Own-store like-for-like sales declined by 3.8% during the year. The company said its store closure programme is "on track", with 36 stores closed during the financial year. Commercial sales, however, grew by 7.9% to GBP85m. In all, net sales dropped 0.5% to GBP217.1m.

Despite the "challenge" to profitability over the past year, chief executive Jonathan Hart said the actions the company has taken have "started to deliver benefits" during an "improved" second half.

"This last year was the first of our three-year plan to restore the company's fortunes," Hart said. However, he added: "We do not foresee the economic landscape improving in the near future. We have made our plans accordingly and believe that the actions we have taken and continue to take will deliver improvements to profitability. We therefore approach the coming year with cautious optimism," Hart said.

As part of the continued rebalancing strategy, the company said it will continue to focus on growing sales to its commercial partners, reducing its own store estate and retail sales volumes to "levels that will produce sustainable long-term profits".
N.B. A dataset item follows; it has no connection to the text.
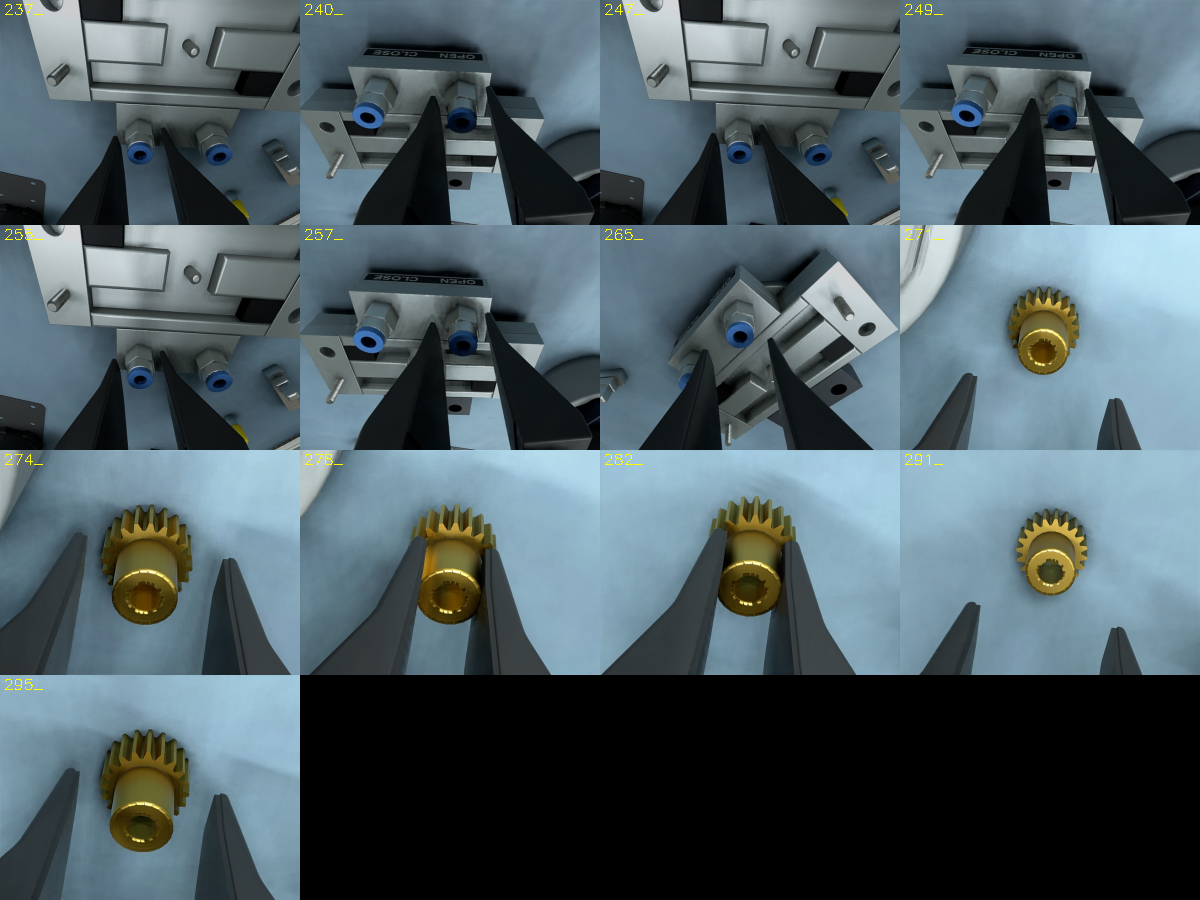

For coverage of Thorntons' conference call on the results this morning, click here.

Show the press release


Thorntons Plc ("Thorntons" or "the Company") today announced its preliminary results for the 53 weeks ended 30 June 2012.


· Revenues of £217.1 million (2011: £218.3 million)
· Profit before tax and exceptional items of £0.9 million (2011: £4.3 million)
· Exceptional items total £3.1 million (2011: £5.4 million) consisting of impairment and onerous lease provisions
· Net debt at period end was £29.1 million (2011: £24.5 million)
· Dividend waived (2011: 2.20p)


· Market share increased from 7.7% to 7.8% in a weak market
· Actions taken to improve first half margin decline have started to flow through in the second half
· Own Store like for like sales declined by 3.8%. Store closure programme on track - 36 stores closed in the course of the financial year
· Sales growth of 7.9% in the Commercial channel
· Franchise channel adversely affected by a weak economy and the administration of a major franchise partner
· Online consumer sales increased by 9.8%
· Production responded positively to changing market demand and manufacturing volumes maintained

Jonathan Hart, Thorntons' Chief Executive, said:

"This last year was the first of our three-year plan to restore the Company's fortunes. Despite the challenge to profitability over the past year, in particular during a difficult first half, the actions we have taken have started to deliver benefits during an improved second half. The quality of our products, our brand and customer loyalty remain our core strengths and we are pleased that our products continue to be as popular as ever. We do not foresee the economic landscape improving in the near future. We have made our plans accordingly and believe that the actions we have taken and continue to take will deliver improvements to profitability. We therefore approach the coming year with cautious optimism."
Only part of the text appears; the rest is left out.